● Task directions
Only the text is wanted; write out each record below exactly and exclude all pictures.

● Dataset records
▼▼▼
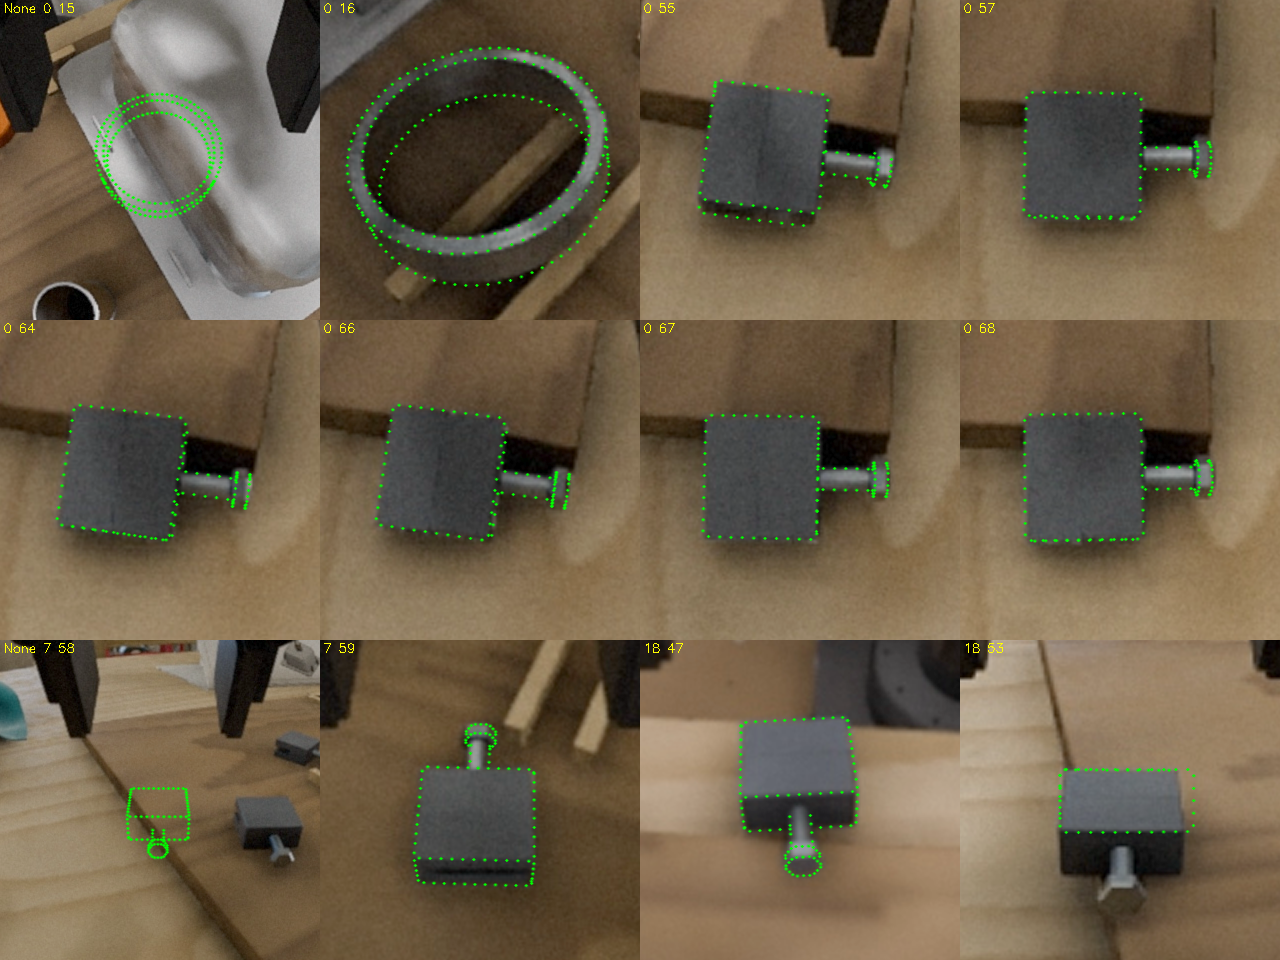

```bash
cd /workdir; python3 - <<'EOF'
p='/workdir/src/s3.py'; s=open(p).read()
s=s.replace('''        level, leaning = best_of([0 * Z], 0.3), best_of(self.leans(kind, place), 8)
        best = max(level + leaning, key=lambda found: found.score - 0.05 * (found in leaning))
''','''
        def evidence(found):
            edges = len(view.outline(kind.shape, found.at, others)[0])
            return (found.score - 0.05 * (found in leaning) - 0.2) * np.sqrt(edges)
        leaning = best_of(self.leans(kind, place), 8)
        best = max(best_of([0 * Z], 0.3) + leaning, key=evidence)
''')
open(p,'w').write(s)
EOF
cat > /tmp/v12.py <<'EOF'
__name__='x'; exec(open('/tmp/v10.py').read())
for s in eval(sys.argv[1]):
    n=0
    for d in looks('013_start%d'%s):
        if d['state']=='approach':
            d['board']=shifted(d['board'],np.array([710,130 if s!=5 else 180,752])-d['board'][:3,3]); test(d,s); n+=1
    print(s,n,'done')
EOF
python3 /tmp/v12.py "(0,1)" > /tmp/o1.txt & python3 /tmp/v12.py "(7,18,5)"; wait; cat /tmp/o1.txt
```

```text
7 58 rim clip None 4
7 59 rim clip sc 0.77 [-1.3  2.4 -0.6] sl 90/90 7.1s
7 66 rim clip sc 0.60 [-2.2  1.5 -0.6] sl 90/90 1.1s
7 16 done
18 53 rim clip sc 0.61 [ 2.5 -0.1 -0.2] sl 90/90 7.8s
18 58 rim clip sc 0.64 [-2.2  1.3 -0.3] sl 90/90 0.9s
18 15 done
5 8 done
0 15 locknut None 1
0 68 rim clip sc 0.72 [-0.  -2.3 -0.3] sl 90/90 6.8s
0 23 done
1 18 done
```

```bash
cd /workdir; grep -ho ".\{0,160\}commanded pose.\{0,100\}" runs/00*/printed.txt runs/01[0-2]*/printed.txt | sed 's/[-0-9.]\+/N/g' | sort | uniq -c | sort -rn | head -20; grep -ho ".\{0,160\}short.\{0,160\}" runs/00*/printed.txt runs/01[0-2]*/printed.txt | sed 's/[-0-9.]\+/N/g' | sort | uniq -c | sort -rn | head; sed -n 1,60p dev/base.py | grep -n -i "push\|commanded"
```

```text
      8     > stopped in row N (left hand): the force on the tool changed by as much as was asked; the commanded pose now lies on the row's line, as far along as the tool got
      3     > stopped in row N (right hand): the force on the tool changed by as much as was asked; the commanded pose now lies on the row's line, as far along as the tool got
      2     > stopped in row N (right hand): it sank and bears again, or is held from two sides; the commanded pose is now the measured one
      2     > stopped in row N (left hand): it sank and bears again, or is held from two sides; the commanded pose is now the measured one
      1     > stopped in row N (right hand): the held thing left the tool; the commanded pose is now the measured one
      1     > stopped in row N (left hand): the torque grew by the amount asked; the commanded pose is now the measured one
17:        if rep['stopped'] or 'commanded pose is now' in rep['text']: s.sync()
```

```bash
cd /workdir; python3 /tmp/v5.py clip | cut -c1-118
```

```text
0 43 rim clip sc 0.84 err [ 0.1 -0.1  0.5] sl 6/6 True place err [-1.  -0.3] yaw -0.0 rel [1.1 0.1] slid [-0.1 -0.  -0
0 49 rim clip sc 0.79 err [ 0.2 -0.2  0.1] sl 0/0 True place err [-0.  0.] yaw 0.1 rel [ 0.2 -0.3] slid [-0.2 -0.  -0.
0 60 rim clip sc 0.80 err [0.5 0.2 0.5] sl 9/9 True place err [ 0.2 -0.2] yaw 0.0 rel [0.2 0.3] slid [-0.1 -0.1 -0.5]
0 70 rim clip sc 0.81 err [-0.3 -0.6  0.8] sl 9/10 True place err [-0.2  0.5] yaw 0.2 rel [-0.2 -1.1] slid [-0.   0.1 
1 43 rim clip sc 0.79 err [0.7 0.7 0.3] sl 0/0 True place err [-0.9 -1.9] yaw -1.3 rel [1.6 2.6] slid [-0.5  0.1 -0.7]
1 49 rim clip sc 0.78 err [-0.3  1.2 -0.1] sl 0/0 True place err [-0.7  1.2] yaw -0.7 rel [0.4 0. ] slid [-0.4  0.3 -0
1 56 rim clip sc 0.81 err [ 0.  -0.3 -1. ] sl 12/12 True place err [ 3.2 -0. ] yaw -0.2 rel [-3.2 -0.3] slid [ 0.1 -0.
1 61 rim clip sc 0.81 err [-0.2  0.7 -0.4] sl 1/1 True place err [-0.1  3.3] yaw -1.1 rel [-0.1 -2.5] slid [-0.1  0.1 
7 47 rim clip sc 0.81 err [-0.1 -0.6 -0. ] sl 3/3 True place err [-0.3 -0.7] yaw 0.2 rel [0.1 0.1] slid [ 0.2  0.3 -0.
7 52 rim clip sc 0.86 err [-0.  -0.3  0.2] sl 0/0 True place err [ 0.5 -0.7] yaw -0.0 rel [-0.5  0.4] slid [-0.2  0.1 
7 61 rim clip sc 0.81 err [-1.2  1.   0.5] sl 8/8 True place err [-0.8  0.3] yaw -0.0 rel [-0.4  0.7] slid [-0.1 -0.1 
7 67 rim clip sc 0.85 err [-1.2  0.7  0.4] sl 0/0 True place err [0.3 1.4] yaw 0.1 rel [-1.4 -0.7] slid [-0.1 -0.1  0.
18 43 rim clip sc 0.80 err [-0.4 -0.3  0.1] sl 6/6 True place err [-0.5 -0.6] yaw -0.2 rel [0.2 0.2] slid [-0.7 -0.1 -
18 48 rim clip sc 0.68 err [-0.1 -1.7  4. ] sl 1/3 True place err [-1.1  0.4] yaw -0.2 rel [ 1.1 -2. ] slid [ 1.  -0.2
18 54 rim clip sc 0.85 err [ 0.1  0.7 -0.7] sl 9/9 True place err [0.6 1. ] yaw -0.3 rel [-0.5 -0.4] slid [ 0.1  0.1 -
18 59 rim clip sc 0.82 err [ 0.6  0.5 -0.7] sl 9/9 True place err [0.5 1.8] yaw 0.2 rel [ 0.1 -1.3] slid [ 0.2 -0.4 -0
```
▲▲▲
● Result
```bash
cd /workdir; python3 - <<'EOF'
p='/workdir/src/s3.py'; s=open(p).read()
s=s.replace('''        level, leaning = best_of([0 * Z], 0.3), best_of(self.leans(kind, place), 8)
        best = max(level + leaning, key=lambda found: found.score - 0.05 * (found in leaning))
''','''
        def evidence(found):
            edges = len(view.outline(kind.shape, found.at, others)[0])
            return (found.score - 0.05 * (found in leaning) - 0.2) * np.sqrt(edges)
        leaning = best_of(self.leans(kind, place), 8)
        best = max(best_of([0 * Z], 0.3) + leaning, key=evidence)
''')
open(p,'w').write(s)
EOF
cat > /tmp/v12.py <<'EOF'
__name__='x'; exec(open('/tmp/v10.py').read())
for s in eval(sys.argv[1]):
    n=0
    for d in looks('013_start%d'%s):
        if d['state']=='approach':
            d['board']=shifted(d['board'],np.array([710,130 if s!=5 else 180,752])-d['board'][:3,3]); test(d,s); n+=1
    print(s,n,'done')
EOF
python3 /tmp/v12.py "(0,1)" > /tmp/o1.txt & python3 /tmp/v12.py "(7,18,5)"; wait; cat /tmp/o1.txt
```

```text
7 58 rim clip None 4
7 59 rim clip sc 0.77 [-1.3  2.4 -0.6] sl 90/90 7.1s
7 66 rim clip sc 0.60 [-2.2  1.5 -0.6] sl 90/90 1.1s
7 16 done
18 53 rim clip sc 0.61 [ 2.5 -0.1 -0.2] sl 90/90 7.8s
18 58 rim clip sc 0.64 [-2.2  1.3 -0.3] sl 90/90 0.9s
18 15 done
5 8 done
0 15 locknut None 1
0 68 rim clip sc 0.72 [-0.  -2.3 -0.3] sl 90/90 6.8s
0 23 done
1 18 done
```

```bash
cd /workdir; grep -ho ".\{0,160\}commanded pose.\{0,100\}" runs/00*/printed.txt runs/01[0-2]*/printed.txt | sed 's/[-0-9.]\+/N/g' | sort | uniq -c | sort -rn | head -20; grep -ho ".\{0,160\}short.\{0,160\}" runs/00*/printed.txt runs/01[0-2]*/printed.txt | sed 's/[-0-9.]\+/N/g' | sort | uniq -c | sort -rn | head; sed -n 1,60p dev/base.py | grep -n -i "push\|commanded"
```

```text
      8     > stopped in row N (left hand): the force on the tool changed by as much as was asked; the commanded pose now lies on the row's line, as far along as the tool got
      3     > stopped in row N (right hand): the force on the tool changed by as much as was asked; the commanded pose now lies on the row's line, as far along as the tool got
      2     > stopped in row N (right hand): it sank and bears again, or is held from two sides; the commanded pose is now the measured one
      2     > stopped in row N (left hand): it sank and bears again, or is held from two sides; the commanded pose is now the measured one
      1     > stopped in row N (right hand): the held thing left the tool; the commanded pose is now the measured one
      1     > stopped in row N (left hand): the torque grew by the amount asked; the commanded pose is now the measured one
17:        if rep['stopped'] or 'commanded pose is now' in rep['text']: s.sync()
```

```bash
cd /workdir; python3 /tmp/v5.py clip | cut -c1-118
```

```text
0 43 rim clip sc 0.84 err [ 0.1 -0.1  0.5] sl 6/6 True place err [-1.  -0.3] yaw -0.0 rel [1.1 0.1] slid [-0.1 -0.  -0
0 49 rim clip sc 0.79 err [ 0.2 -0.2  0.1] sl 0/0 True place err [-0.  0.] yaw 0.1 rel [ 0.2 -0.3] slid [-0.2 -0.  -0.
0 60 rim clip sc 0.80 err [0.5 0.2 0.5] sl 9/9 True place err [ 0.2 -0.2] yaw 0.0 rel [0.2 0.3] slid [-0.1 -0.1 -0.5]
0 70 rim clip sc 0.81 err [-0.3 -0.6  0.8] sl 9/10 True place err [-0.2  0.5] yaw 0.2 rel [-0.2 -1.1] slid [-0.   0.1 
1 43 rim clip sc 0.79 err [0.7 0.7 0.3] sl 0/0 True place err [-0.9 -1.9] yaw -1.3 rel [1.6 2.6] slid [-0.5  0.1 -0.7]
1 49 rim clip sc 0.78 err [-0.3  1.2 -0.1] sl 0/0 True place err [-0.7  1.2] yaw -0.7 rel [0.4 0. ] slid [-0.4  0.3 -0
1 56 rim clip sc 0.81 err [ 0.  -0.3 -1. ] sl 12/12 True place err [ 3.2 -0. ] yaw -0.2 rel [-3.2 -0.3] slid [ 0.1 -0.
1 61 rim clip sc 0.81 err [-0.2  0.7 -0.4] sl 1/1 True place err [-0.1  3.3] yaw -1.1 rel [-0.1 -2.5] slid [-0.1  0.1 
7 47 rim clip sc 0.81 err [-0.1 -0.6 -0. ] sl 3/3 True place err [-0.3 -0.7] yaw 0.2 rel [0.1 0.1] slid [ 0.2  0.3 -0.
7 52 rim clip sc 0.86 err [-0.  -0.3  0.2] sl 0/0 True place err [ 0.5 -0.7] yaw -0.0 rel [-0.5  0.4] slid [-0.2  0.1 
7 61 rim clip sc 0.81 err [-1.2  1.   0.5] sl 8/8 True place err [-0.8  0.3] yaw -0.0 rel [-0.4  0.7] slid [-0.1 -0.1 
7 67 rim clip sc 0.85 err [-1.2  0.7  0.4] sl 0/0 True place err [0.3 1.4] yaw 0.1 rel [-1.4 -0.7] slid [-0.1 -0.1  0.
18 43 rim clip sc 0.80 err [-0.4 -0.3  0.1] sl 6/6 True place err [-0.5 -0.6] yaw -0.2 rel [0.2 0.2] slid [-0.7 -0.1 -
18 48 rim clip sc 0.68 err [-0.1 -1.7  4. ] sl 1/3 True place err [-1.1  0.4] yaw -0.2 rel [ 1.1 -2. ] slid [ 1.  -0.2
18 54 rim clip sc 0.85 err [ 0.1  0.7 -0.7] sl 9/9 True place err [0.6 1. ] yaw -0.3 rel [-0.5 -0.4] slid [ 0.1  0.1 -
18 59 rim clip sc 0.82 err [ 0.6  0.5 -0.7] sl 9/9 True place err [0.5 1.8] yaw 0.2 rel [ 0.1 -1.3] slid [ 0.2 -0.4 -0
```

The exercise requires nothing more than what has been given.